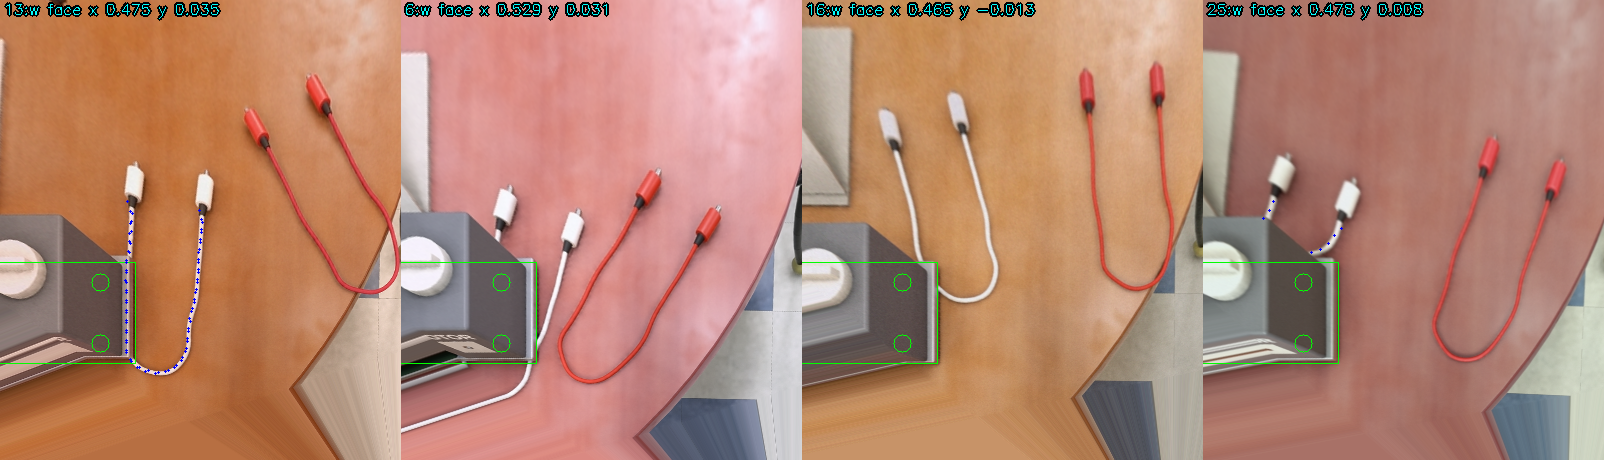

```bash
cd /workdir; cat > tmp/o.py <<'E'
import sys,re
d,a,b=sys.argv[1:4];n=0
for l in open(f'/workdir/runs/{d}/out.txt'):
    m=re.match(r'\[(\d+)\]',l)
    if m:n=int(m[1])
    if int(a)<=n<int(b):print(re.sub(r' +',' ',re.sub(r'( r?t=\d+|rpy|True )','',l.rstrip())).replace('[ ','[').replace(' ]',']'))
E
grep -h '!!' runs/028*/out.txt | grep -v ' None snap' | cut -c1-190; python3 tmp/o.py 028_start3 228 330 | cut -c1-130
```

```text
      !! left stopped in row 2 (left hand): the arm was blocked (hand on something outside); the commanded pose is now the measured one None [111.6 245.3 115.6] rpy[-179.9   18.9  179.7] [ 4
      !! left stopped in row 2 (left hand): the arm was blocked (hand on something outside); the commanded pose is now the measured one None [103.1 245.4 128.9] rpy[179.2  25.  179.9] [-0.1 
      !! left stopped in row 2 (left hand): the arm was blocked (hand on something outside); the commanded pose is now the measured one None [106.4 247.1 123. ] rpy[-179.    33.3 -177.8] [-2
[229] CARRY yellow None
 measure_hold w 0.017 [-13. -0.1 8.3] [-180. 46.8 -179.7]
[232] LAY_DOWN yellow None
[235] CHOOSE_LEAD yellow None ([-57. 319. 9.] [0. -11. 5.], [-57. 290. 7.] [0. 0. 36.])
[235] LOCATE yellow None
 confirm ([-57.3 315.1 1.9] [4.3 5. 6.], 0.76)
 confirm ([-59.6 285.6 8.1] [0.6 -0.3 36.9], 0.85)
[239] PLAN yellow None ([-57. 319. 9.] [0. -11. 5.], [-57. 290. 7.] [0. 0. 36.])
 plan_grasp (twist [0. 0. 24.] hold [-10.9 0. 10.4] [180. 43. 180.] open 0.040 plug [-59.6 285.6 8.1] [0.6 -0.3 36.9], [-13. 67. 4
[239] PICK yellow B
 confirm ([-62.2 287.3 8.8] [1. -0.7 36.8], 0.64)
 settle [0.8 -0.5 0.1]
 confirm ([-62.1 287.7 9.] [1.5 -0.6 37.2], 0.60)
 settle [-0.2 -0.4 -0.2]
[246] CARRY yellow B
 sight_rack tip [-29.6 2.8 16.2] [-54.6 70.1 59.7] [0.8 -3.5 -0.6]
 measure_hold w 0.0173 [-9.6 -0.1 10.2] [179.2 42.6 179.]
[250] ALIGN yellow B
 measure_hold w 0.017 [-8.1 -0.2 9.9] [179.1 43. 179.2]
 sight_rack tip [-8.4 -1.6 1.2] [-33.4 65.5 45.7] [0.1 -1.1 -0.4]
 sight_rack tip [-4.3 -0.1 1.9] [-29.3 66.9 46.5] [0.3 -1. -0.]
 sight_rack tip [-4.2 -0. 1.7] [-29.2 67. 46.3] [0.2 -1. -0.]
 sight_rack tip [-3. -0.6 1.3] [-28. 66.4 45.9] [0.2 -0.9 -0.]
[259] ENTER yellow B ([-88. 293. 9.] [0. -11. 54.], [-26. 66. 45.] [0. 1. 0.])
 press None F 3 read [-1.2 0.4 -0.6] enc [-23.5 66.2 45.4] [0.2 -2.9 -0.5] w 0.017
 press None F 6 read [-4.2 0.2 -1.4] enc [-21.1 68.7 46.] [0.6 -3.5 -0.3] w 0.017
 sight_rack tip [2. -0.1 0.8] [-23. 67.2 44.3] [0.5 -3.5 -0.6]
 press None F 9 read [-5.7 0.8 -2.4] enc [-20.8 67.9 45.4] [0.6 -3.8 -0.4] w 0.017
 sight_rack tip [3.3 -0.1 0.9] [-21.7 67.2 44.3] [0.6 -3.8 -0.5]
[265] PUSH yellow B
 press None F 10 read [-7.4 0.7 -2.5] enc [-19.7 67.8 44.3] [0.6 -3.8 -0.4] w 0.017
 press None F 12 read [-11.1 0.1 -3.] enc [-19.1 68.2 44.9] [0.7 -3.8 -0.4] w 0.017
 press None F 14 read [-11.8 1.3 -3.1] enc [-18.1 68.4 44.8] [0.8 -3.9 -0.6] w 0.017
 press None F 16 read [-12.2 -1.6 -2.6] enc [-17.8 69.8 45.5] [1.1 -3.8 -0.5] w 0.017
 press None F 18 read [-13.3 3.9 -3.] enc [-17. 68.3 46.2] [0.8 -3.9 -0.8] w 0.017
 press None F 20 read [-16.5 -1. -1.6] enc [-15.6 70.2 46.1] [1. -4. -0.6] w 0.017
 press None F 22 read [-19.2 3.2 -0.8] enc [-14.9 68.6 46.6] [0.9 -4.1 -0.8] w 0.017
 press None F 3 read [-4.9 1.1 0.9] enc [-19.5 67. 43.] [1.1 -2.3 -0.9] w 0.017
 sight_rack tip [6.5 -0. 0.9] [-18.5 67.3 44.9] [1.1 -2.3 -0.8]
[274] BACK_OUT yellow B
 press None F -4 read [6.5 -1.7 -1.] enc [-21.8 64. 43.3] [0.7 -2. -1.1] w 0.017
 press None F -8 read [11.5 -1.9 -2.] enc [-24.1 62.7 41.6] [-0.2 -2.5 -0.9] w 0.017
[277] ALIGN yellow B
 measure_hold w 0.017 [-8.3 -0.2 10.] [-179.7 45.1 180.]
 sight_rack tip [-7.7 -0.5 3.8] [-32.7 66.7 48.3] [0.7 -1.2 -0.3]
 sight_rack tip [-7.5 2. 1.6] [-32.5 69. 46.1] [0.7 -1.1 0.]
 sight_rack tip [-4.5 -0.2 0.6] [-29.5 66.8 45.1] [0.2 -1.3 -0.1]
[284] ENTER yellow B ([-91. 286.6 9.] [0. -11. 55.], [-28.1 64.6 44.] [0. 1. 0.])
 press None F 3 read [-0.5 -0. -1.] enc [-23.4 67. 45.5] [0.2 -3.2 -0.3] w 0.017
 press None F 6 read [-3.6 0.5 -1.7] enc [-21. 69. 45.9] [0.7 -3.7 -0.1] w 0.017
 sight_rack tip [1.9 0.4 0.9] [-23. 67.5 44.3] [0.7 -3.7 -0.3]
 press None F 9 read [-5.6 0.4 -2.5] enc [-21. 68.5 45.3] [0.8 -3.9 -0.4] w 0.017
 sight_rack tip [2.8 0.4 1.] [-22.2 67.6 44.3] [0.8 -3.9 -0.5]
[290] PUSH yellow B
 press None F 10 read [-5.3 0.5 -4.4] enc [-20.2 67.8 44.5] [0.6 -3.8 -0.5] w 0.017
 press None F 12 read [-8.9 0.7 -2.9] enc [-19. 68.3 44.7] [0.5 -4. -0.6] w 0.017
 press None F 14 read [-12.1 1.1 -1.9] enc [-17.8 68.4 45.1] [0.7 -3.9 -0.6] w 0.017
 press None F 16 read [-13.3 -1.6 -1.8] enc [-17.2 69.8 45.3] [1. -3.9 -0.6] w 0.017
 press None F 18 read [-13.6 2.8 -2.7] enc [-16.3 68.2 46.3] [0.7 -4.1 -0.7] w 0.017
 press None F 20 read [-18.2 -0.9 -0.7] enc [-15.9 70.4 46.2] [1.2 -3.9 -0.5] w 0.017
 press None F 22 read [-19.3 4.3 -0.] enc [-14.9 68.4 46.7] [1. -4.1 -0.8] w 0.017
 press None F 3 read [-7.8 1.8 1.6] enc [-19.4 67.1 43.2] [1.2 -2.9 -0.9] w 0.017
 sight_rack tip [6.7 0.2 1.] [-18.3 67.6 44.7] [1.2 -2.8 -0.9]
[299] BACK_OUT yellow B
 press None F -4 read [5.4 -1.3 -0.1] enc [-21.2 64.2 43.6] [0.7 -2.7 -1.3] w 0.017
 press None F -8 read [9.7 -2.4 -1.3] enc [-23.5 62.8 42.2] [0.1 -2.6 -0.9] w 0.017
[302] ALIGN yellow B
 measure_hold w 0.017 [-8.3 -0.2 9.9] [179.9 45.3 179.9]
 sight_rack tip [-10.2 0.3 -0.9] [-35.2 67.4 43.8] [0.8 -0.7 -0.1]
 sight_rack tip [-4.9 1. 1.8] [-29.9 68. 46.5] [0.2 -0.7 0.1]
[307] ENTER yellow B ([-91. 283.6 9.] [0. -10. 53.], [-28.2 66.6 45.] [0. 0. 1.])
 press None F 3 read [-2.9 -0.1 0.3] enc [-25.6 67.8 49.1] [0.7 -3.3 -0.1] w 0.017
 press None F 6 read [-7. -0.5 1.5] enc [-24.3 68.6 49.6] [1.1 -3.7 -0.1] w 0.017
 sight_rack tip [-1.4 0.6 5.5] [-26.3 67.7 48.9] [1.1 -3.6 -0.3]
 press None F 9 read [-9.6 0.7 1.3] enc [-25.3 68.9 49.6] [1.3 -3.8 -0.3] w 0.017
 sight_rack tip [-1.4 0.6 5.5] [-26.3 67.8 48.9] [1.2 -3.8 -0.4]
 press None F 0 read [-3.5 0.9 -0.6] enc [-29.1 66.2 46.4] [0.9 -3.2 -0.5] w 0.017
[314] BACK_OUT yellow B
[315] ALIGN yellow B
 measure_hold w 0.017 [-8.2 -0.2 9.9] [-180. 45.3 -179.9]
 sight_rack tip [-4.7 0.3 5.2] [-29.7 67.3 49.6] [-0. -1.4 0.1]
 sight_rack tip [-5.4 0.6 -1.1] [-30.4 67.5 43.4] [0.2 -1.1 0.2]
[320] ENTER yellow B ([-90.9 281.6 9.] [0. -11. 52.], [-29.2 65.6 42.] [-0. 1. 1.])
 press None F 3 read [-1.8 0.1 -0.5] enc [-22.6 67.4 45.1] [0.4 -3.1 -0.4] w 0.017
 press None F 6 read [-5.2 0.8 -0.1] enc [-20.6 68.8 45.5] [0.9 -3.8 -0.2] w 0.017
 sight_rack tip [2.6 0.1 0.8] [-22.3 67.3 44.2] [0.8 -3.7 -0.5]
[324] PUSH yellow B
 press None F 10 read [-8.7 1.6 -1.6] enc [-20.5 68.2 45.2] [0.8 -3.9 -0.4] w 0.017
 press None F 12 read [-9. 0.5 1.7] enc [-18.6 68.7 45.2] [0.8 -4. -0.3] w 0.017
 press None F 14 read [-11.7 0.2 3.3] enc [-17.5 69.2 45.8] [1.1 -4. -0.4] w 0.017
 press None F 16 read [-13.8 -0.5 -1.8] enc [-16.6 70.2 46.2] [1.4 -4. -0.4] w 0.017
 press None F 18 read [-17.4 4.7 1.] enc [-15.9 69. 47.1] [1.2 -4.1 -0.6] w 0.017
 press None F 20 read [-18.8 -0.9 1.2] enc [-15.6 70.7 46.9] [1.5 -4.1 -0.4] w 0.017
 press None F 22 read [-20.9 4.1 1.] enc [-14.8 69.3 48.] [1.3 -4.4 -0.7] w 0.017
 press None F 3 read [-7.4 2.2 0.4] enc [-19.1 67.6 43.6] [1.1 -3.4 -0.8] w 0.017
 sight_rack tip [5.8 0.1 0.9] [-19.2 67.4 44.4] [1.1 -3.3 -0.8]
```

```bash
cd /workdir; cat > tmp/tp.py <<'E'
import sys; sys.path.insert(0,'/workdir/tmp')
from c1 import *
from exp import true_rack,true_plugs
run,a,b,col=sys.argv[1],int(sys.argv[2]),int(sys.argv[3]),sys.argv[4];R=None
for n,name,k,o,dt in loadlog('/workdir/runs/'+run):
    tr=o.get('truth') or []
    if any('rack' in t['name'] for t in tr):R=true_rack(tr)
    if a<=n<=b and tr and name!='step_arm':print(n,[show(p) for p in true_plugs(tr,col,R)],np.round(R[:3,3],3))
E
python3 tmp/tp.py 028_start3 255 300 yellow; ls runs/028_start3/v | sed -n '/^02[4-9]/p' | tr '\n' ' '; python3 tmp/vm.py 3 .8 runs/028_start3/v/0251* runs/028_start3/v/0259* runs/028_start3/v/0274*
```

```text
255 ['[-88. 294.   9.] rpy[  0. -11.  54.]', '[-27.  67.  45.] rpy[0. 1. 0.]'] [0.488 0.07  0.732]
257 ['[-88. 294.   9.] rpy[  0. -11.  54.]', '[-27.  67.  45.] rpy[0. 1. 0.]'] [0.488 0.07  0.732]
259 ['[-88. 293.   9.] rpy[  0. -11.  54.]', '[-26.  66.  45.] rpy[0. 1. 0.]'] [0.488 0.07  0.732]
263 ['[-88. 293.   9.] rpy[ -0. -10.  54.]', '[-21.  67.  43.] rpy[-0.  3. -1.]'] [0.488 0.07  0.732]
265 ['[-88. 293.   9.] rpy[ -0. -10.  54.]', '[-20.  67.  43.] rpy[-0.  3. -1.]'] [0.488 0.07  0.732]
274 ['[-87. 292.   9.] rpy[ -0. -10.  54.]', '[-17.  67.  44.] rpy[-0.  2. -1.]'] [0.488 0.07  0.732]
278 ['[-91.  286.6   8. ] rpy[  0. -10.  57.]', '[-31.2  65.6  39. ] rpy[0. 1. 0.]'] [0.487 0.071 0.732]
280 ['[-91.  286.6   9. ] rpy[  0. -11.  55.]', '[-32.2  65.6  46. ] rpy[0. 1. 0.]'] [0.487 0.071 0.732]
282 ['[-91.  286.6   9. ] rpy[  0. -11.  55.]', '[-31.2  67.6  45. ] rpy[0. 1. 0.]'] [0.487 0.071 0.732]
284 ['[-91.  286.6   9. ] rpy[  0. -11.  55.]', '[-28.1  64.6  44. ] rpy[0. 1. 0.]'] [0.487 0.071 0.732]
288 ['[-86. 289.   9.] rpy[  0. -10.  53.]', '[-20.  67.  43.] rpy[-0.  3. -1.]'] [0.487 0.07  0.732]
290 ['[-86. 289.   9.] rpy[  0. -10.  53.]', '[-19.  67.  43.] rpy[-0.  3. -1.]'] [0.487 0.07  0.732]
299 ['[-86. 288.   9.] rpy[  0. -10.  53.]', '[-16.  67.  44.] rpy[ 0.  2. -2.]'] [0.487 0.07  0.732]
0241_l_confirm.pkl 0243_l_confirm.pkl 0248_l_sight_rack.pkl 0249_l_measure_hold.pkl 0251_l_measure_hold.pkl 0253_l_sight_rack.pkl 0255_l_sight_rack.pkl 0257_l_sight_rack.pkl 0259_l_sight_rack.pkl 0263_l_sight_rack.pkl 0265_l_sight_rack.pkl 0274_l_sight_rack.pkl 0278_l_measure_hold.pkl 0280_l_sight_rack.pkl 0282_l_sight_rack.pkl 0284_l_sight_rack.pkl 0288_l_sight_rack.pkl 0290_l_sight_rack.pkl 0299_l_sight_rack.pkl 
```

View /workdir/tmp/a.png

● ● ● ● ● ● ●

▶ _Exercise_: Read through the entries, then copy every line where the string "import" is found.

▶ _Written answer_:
import sys,re
import sys; sys.path.insert(0,'/workdir/tmp')
from c1 import *
from exp import true_rack,true_plugs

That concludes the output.